JP 5-0 — Joint Planning
Overview
JP 5-0 is the foundational document for joint operational planning in the U.S. military. It establishes the Joint Operations Planning Process (JOPP) — the joint analog to the Army's MDMP — and defines how combatant commanders and joint task forces design campaigns and operations involving multiple Services.
The Joint Operations Planning Process (JOPP)

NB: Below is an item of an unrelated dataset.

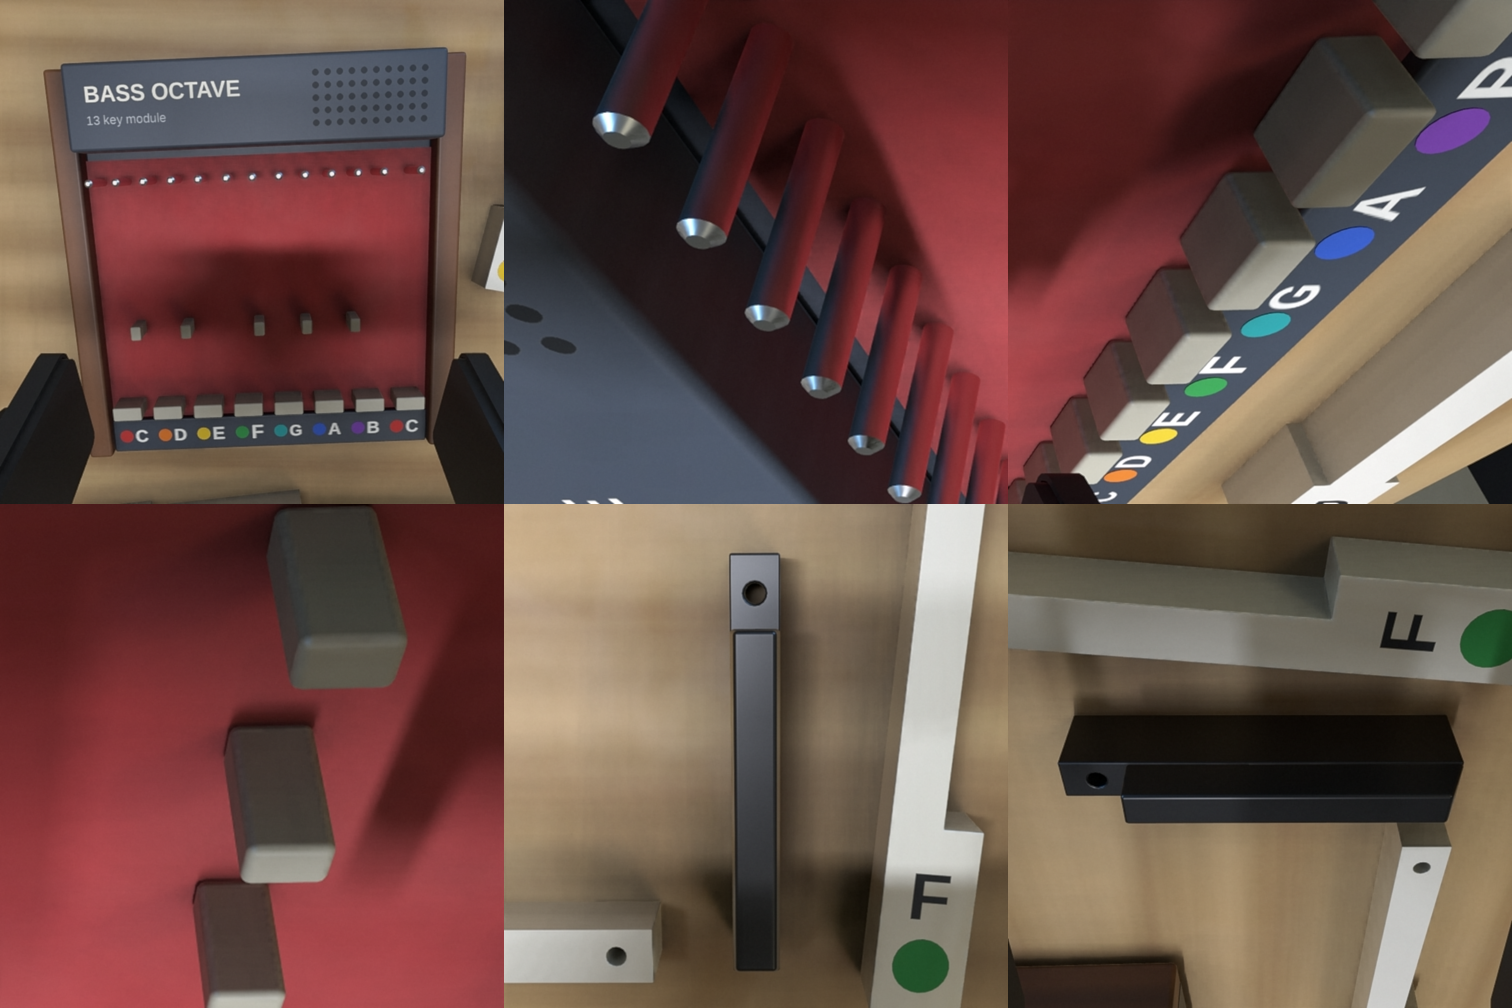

JOPP mirrors MDMP in structure but operates at theater and operational levels:
- Planning Initiation: Receipt of strategic guidance; establishment of the planning effort
- Mission Analysis: Understand the operational environment, define the problem, identify CCIR
- COA Development: Generate feasible, acceptable, distinguishable courses of action
- COA Analysis and War Game: Stress-test each COA against the adversary's most likely and most dangerous COAs
- COA Comparison: Evaluate COAs against planning criteria and commander's guidance
- COA Approval: Commander selects the COA and provides planning guidance
- Plan/Order Development: Produce the OPORD, annexes, and supporting plans
Key Joint Planning Concepts
Operational Design
Before selecting a COA, joint planners use operational design to frame the problem:
- Center of Gravity (COG): The source of power that provides moral or physical strength, freedom of action, or the will to act. Attacking the adversary's COG — not just their forces — drives campaign design.
- Lines of Effort (LOE): Logical sequences of activities that connect the current state to the desired end state. Unlike physical Lines of Operation (LOO), LOEs capture non-physical objectives (governance, information, legitimacy).
- Decisive Points: Conditions or geographic points that, when achieved, provide a marked advantage and allow the commander to seize, retain, or exploit the initiative.
Joint Phasing
Joint campaigns are organized into phases:
| Phase | Name | Description |
|---|---|---|
| 0 | Shape | Ongoing activities to deter conflict and set conditions |
| 1 | Deter | Crisis emerges; deterrence operations begin |
| 2 | Seize Initiative | Joint force deploys and takes action |
| 3 | Dominate | Defeat adversary forces; achieve decisive results |
| 4 | Stabilize | Establish security; transition to civilian authorities |
| 5 | Enable Civil Authority | Transition complete; military withdraws |
Joint Fire Support
JP 5-0 and JP 3-09 together establish joint targeting — the theater-level process for identifying, prioritizing, and engaging targets across all domains (air, land, maritime, space, cyber). The Joint Targeting Cycle drives the air tasking order (ATO) that assigns CAS sorties to ground forces.
Relevance to Dark Dot
For multi-domain or joint scenarios in Dark Dot, structure operations around joint phasing. Create one terrain plan per phase (Shape, Seize Initiative, Dominate) and use objectives to track phase-specific tasks and transition criteria between phases.